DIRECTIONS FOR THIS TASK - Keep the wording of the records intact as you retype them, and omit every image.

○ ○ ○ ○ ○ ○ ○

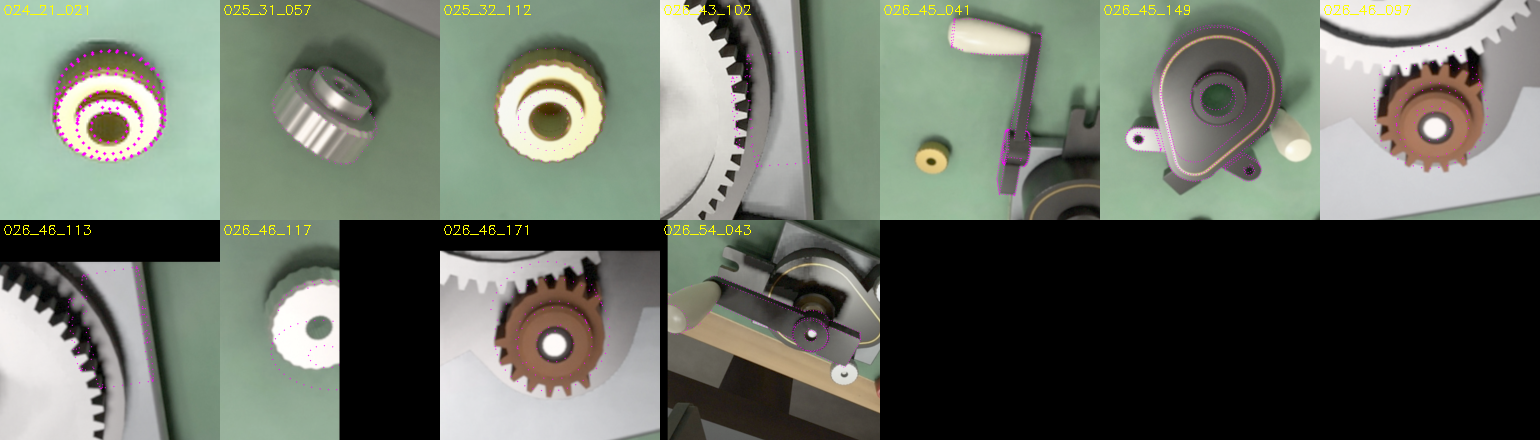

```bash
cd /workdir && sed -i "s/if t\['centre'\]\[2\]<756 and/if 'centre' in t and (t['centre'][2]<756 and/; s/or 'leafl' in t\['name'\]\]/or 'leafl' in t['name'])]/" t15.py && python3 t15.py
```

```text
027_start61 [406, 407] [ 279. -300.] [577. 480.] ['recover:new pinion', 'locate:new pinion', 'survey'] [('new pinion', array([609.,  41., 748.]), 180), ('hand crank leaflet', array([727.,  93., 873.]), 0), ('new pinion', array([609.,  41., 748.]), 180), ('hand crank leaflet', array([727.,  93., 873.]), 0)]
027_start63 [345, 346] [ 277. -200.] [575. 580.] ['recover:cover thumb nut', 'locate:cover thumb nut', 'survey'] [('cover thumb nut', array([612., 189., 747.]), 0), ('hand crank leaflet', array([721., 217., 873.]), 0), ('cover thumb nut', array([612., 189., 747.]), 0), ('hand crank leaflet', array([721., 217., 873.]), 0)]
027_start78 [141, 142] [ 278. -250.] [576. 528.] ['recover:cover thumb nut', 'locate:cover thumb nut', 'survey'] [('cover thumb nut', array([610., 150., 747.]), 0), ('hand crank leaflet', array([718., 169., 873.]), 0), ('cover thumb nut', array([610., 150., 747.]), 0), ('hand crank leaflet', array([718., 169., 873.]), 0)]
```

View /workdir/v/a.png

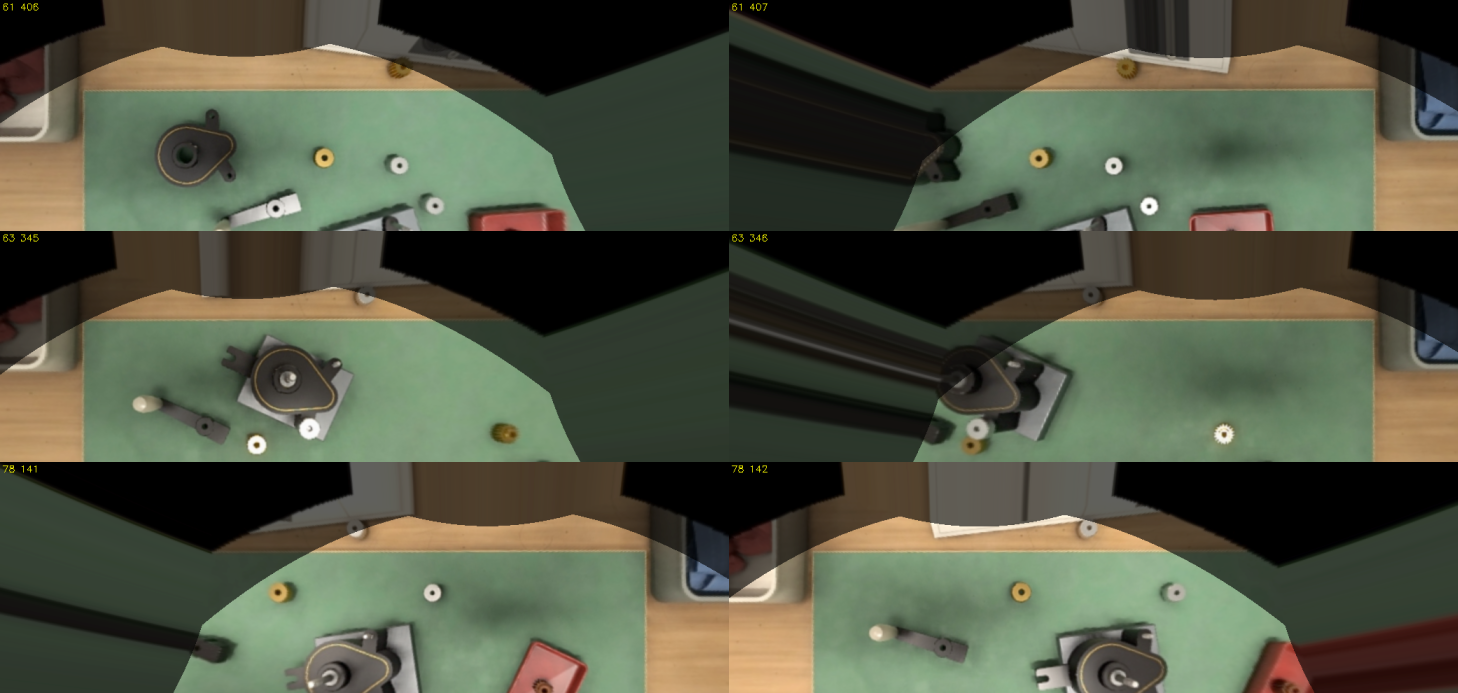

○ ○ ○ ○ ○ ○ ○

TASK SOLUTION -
```bash
cd /workdir && sed -i "s/if t\['centre'\]\[2\]<756 and/if 'centre' in t and (t['centre'][2]<756 and/; s/or 'leafl' in t\['name'\]\]/or 'leafl' in t['name'])]/" t15.py && python3 t15.py
```

```text
027_start61 [406, 407] [ 279. -300.] [577. 480.] ['recover:new pinion', 'locate:new pinion', 'survey'] [('new pinion', array([609.,  41., 748.]), 180), ('hand crank leaflet', array([727.,  93., 873.]), 0), ('new pinion', array([609.,  41., 748.]), 180), ('hand crank leaflet', array([727.,  93., 873.]), 0)]
027_start63 [345, 346] [ 277. -200.] [575. 580.] ['recover:cover thumb nut', 'locate:cover thumb nut', 'survey'] [('cover thumb nut', array([612., 189., 747.]), 0), ('hand crank leaflet', array([721., 217., 873.]), 0), ('cover thumb nut', array([612., 189., 747.]), 0), ('hand crank leaflet', array([721., 217., 873.]), 0)]
027_start78 [141, 142] [ 278. -250.] [576. 528.] ['recover:cover thumb nut', 'locate:cover thumb nut', 'survey'] [('cover thumb nut', array([610., 150., 747.]), 0), ('hand crank leaflet', array([718., 169., 873.]), 0), ('cover thumb nut', array([610., 150., 747.]), 0), ('hand crank leaflet', array([718., 169., 873.]), 0)]
```

View /workdir/v/a.png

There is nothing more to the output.